Se estivesse viva, a escritora Clarice Lispector completaria hoje 90 anos! Ontem, fez 33 que ela morreu. 2010 foi um ano praticamente todo dedicado a ela, com muitas homenagens, discussões em torno da sua obra (que são inesgotáveis!), os lançamentos de uma ótima biografia e fotobiografia, peça de teatro, a notícia de um filme que deve ser lançado no ano que vem, um certo oportunismo aqui e ali também, claro, mas o mais importante é que ela foi bastante reverenciada e tenho certeza de que conseguiu arrebatar muitos novos leitores. Pra mim, o resultado foi bastante positivo. Clarice é a minha escritora brasileira favorita (“Eu, enfim, sou brasileira, pronto e ponto”), o que não é nenhuma novidade para quem me conhece ou me lê, mas o que me motivou a escrever o post de hoje foi menos a data em si do que uma informação até banal: a importância da moda na sua vida. A motivação veio de uma entrevista do seu mais novo biógrafo, o norte-americano Benjamin Moser: “A coisa mais engraçada foi que uma loja de moda, J. Crew, batizou um sapato desta estação com o nome de Clarice!”.

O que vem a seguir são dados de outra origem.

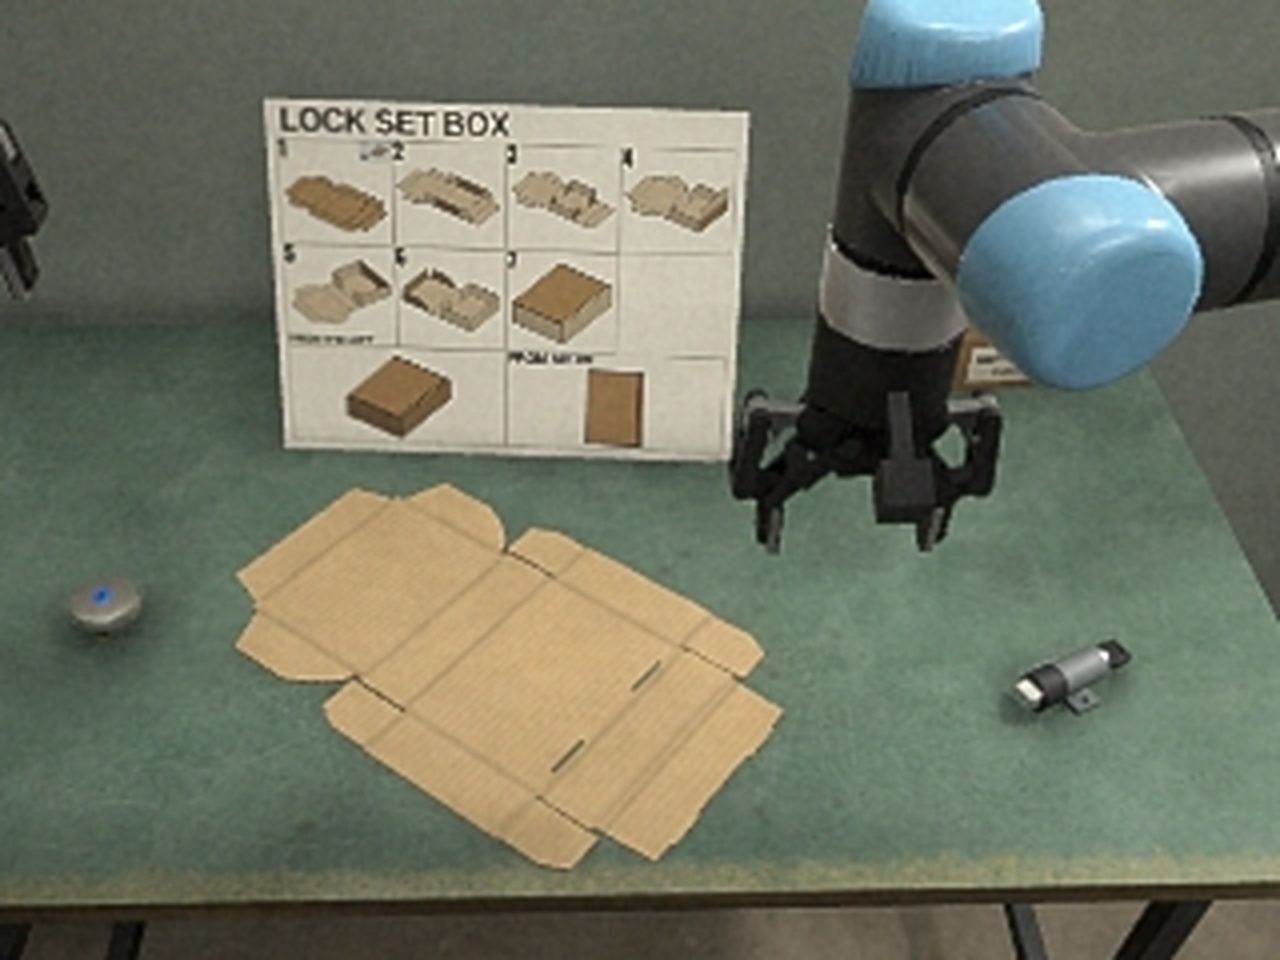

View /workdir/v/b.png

Um sapato com o nome de Clarice? Convenhamos, é bastante curioso, não? Já li várias reportagens que dão conta do poder da imagem dela sobre as pessoas. Não raro, esses privilegiados se referem a esse momento como uma espécie de “acontecimento”. A artista plástica Maria Bonomi, por exemplo, que em 1971 Clarice a definiu numa crônica como sua “gêmea de vida” e que tive a oportunidade de conhecer, no ano passado, justifica essa impressão: “Clarice era uma mulher linda. A gente entrava no restaurante e não havia quem não quisesse pagar o almoço”. O editor Pedro Paulo de Sena Madureira concorda: “Quando ela entrava num ambiente, mudava a direção do ar”. E não eram apenas os seus traços exóticos que provocavam esse “reboliço”, mas também a sua permanente elegância. Vaidosa, Clarice provocou ao dizer que preferia que saísse um bom retrato seu no jornal do que os elogios. Quanto a isso, ela não poderia se queixar, afinal sempre se apresentava de forma impecável e as suas imagens nunca deixaram de reforçar o mito. No entanto, a ausência do sorriso em praticamente todas elas tinha uma razão especial. Quem me contou essa história foi a própria escritora Lygia Fagundes Telles, amiga de Clarice. Ambas conversavam também sobre cosméticos e moda: “Clarice uma vez me disse (imitando a língua presa da amiga): Lygia, não sorria nas fotos!, as escritoras precisam ser levadas a sério”.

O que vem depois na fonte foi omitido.